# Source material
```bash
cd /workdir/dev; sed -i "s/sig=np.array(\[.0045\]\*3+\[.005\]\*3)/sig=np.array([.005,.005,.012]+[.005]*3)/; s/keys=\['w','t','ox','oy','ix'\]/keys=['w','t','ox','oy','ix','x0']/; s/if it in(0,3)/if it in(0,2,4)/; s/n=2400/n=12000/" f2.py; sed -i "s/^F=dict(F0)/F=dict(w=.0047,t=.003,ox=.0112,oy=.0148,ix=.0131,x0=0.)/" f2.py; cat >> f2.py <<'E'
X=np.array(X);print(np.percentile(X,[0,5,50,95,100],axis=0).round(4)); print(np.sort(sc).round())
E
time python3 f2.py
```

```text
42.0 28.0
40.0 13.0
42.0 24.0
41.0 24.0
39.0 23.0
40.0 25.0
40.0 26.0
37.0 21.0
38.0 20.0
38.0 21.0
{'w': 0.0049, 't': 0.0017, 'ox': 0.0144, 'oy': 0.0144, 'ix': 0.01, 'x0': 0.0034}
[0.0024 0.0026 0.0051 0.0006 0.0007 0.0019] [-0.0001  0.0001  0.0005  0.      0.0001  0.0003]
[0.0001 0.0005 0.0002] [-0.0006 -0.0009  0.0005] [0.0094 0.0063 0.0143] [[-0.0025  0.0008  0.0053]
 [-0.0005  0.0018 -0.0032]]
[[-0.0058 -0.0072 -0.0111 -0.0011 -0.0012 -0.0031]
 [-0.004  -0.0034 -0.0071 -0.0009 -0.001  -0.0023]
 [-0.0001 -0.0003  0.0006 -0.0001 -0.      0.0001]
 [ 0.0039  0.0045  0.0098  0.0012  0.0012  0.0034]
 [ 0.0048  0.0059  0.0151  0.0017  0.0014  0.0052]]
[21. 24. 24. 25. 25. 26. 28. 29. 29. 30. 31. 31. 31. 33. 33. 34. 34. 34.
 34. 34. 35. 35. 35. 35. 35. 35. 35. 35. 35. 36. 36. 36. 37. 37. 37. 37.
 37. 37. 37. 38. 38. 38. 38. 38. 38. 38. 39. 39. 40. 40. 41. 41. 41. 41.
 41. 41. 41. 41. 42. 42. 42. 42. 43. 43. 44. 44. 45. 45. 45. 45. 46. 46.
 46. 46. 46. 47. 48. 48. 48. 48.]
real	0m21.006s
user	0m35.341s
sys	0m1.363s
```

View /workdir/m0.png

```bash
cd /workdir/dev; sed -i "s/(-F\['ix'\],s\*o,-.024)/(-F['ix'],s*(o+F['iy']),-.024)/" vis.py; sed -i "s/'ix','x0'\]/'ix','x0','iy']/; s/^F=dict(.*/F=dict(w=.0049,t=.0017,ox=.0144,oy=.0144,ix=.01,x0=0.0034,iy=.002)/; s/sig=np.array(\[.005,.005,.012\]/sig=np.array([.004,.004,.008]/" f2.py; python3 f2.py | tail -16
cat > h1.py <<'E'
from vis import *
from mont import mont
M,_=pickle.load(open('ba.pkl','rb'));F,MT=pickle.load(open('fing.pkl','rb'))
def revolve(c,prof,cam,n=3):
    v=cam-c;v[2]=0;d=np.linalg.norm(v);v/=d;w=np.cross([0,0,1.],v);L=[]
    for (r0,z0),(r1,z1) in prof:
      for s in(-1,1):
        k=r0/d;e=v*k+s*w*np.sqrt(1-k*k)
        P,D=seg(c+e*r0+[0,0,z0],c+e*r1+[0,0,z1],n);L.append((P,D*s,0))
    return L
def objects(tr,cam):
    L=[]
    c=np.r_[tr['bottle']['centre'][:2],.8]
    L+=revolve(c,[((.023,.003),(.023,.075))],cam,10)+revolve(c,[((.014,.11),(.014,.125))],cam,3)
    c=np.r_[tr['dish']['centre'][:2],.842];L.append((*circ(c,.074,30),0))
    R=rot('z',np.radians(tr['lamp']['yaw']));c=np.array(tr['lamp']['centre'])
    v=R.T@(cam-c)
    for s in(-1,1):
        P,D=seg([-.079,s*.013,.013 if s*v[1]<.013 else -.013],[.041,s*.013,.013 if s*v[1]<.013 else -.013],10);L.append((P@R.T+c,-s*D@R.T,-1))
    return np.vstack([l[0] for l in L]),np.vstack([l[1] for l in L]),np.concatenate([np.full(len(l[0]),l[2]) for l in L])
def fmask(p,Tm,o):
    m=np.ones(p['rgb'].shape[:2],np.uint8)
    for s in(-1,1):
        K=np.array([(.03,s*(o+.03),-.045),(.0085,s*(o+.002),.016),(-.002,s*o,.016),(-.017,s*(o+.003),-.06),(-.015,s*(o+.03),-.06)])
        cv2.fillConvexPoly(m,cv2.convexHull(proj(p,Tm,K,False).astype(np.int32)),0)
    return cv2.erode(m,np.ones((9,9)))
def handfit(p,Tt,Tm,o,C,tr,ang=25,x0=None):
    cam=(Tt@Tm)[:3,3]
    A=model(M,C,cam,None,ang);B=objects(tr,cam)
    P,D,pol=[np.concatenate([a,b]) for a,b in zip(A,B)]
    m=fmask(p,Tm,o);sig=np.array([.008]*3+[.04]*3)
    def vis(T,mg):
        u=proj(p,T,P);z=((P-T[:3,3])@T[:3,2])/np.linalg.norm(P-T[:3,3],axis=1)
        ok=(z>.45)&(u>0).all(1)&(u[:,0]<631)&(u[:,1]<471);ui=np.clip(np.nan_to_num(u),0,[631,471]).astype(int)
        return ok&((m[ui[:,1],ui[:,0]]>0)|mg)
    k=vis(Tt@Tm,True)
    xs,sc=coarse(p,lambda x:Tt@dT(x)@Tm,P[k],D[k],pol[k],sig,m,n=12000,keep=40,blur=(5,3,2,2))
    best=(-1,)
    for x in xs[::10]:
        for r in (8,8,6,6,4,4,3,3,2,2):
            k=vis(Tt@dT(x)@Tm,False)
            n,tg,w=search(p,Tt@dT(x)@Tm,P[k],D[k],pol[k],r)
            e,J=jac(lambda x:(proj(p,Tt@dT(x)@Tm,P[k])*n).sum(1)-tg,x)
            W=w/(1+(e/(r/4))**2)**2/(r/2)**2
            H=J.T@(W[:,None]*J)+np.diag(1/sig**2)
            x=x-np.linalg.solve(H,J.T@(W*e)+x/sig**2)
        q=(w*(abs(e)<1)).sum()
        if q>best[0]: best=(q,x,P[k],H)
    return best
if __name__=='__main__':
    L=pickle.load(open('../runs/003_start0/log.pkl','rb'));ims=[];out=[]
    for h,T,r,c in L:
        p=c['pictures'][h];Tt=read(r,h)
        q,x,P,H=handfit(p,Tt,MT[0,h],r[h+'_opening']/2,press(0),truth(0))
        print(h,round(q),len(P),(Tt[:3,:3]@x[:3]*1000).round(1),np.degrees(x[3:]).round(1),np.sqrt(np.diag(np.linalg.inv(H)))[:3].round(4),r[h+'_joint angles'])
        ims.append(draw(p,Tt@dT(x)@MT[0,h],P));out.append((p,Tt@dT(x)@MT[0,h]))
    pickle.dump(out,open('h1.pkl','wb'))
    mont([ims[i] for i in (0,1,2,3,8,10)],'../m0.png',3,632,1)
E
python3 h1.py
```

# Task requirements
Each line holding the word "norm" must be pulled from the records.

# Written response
    v=cam-c;v[2]=0;d=np.linalg.norm(v);v/=d;w=np.cross([0,0,1.],v);L=[]
        u=proj(p,T,P);z=((P-T[:3,3])@T[:3,2])/np.linalg.norm(P-T[:3,3],axis=1)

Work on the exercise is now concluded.